Being a Good Shot Does Not Make You a Good Fighter

You’ve heard the old cliché: Even if you are on the right track, you will still get run over by the train if you stop moving forward.

What have you done lately to move your personal defense training forward? Did you stand at the range and fire 50 rounds into a 6-inch black circle and call it training? That might make you a good shot, but it does not do anything to improve your self-defense skills.

Trigger time is important, but it is not as important as understanding that defense is dynamic. If you don’t move, you will die. Dry training that includes drawing your firearm and moving while you acquire the front sight is every bit as important, perhaps more so, than shooting a tight group at 25 yards.
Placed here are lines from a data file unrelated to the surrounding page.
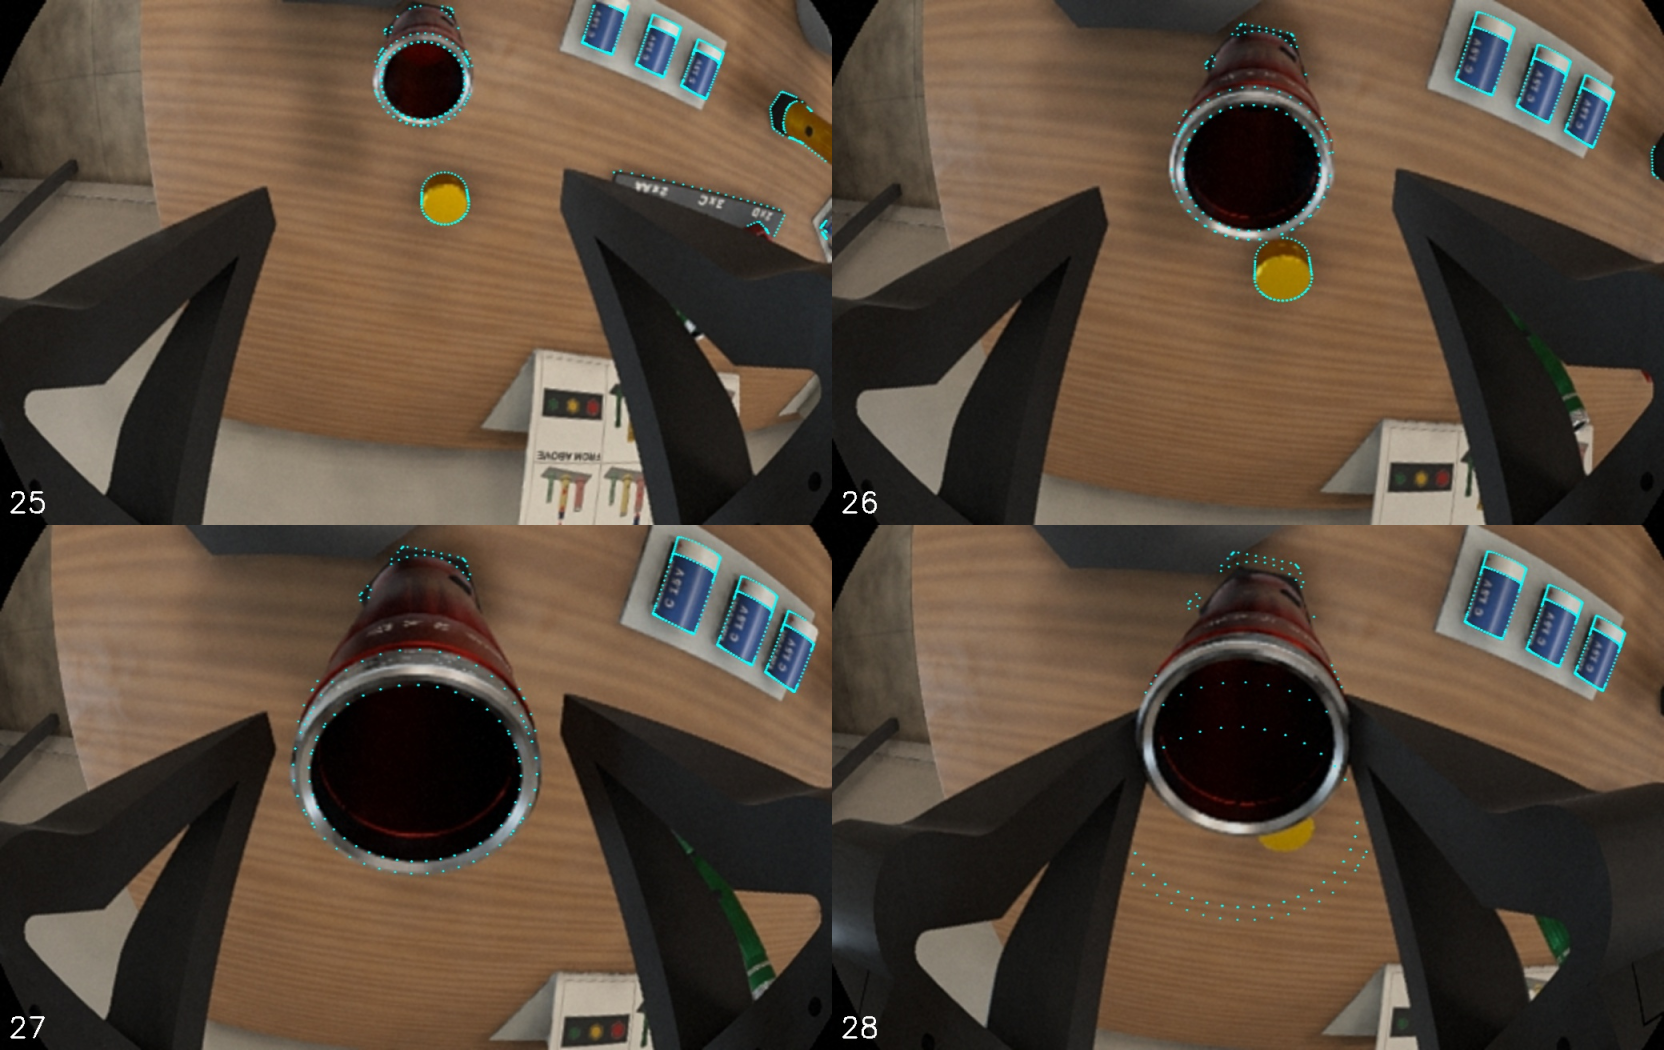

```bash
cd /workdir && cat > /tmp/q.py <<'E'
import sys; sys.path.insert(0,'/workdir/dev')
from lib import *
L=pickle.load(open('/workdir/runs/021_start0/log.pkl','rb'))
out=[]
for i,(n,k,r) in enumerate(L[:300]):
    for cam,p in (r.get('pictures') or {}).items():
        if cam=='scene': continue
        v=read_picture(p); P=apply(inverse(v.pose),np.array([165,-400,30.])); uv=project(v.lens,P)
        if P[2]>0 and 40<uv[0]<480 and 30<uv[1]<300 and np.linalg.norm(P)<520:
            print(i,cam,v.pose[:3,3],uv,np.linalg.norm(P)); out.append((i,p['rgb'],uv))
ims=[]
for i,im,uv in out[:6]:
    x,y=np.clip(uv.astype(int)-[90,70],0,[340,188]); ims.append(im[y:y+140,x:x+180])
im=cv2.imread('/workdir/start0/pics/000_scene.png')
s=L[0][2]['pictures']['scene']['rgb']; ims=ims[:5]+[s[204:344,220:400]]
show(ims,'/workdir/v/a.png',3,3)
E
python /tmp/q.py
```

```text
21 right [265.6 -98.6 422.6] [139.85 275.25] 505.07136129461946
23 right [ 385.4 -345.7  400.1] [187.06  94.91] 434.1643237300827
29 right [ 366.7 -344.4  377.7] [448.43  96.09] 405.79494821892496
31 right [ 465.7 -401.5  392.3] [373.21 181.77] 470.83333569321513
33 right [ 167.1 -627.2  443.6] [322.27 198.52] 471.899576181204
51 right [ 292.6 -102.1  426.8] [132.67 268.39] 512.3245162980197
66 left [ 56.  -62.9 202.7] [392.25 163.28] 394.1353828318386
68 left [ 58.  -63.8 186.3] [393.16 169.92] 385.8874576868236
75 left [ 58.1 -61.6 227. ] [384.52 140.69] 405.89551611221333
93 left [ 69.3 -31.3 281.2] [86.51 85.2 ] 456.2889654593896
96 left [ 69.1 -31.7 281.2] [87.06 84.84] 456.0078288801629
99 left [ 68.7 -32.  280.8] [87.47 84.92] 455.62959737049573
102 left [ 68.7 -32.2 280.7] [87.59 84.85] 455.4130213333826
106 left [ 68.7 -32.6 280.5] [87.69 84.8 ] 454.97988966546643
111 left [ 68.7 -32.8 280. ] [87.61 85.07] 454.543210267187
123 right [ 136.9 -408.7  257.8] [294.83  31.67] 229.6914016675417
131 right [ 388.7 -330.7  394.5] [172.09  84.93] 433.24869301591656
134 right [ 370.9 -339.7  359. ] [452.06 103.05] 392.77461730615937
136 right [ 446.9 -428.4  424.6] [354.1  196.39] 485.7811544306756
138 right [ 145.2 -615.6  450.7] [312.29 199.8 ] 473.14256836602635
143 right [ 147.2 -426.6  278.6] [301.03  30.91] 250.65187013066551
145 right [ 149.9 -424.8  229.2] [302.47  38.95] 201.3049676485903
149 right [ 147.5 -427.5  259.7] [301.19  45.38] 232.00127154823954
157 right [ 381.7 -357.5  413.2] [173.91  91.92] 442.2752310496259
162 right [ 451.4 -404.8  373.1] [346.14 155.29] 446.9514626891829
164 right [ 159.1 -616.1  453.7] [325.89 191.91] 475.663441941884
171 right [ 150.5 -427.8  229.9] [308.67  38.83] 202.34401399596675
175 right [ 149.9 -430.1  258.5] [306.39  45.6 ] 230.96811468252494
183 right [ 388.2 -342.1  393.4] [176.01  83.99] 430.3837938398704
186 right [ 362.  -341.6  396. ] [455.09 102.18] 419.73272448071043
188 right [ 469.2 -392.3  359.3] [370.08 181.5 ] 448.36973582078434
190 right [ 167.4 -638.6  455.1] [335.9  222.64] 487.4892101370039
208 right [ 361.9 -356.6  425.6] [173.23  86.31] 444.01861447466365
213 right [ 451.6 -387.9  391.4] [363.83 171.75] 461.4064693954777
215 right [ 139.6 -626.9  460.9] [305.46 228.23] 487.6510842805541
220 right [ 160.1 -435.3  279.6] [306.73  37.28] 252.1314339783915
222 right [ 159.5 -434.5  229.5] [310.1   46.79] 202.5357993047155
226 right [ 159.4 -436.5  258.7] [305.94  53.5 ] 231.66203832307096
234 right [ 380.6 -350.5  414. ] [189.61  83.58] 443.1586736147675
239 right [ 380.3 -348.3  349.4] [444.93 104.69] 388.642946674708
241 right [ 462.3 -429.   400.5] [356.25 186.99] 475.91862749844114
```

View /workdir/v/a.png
If you don’t have a training pistol, you can use your defensive firearm for this type of training, as long as you make triple sure that your pistol is cleared before the training begins. Let’s review those steps: 1. Remove the magazine and set it aside. 2. Retract the slide and allow the live round in the chamber to fall to the ground. Rack the slide three more times and lock it to the rear. 3. Visually and physically inspect the chamber and magazine well to ensure both are empty. 4. Remove all live ammo from the room in which you will train.

Now you are ready to conduct dry training with your pistol.

Something to remember when moving with your pistol: DON’T CROSS YOUR FEET.

Crossing your feet is the best way to fall down. Falling down limits your movement, can cause you to drop your gun, and you could be injured or even knocked unconscious when you hit the ground. I think we can all agree none of these options are good ones when involved in a deadly force incident.

So let’s start simply. With your cleared weapon, drop the slide and holster the gun. Set up a target against a safe backstop and back away from the target about 10 to 15 feet. If you have an assistant, that person can shout, “Gun!” On that command, simultaneously take one large step (you choose the direction) as you draw and come up on target. Give a verbal command. Then decide if you need to fire. If so, press the trigger to the rear. Move as quickly as you can effectively perform all the steps. As you get better, your speed will increase.

Here are some things to think about. I suggest you give a verbal command. In a real situation, you may or may not have time to do so. You are not legally obligated to give a command, but doing so will help with your legal defense should you decide to shoot. The command turns bystanders into witnesses. Someone will hear you shout, “Stop! Get back!” That information will likely end up in a police report of the incident. Train yourself to do this. Shouting also ensures that you are breathing. Some people hold their breath when scared. Don’t be like some people.

Notice I also said, “decide if you need to fire.” During your training, you should only complete the trigger press about half the time. This ensures that you don’t automatically shoot the bad guy. Think about this: You shout, “Stop. Get back!” as you draw your gun. At that instant, the bad guy throws his hands into the air in a classic surrender pose and all those bystanders who are now witnesses look your way. If you have completed 5000 repetitions of this drill and each of them ended with you pulling the trigger, what do you think you will do when the assault is real?

We are responsible for every shot. Think before you fire. Don’t make it automatic.

Marksmanship skills are not fighting skills. Know the difference. Use this short dry-fire drill to get you into the habit of moving in the face of danger. If you stand still, that is likely where you will die.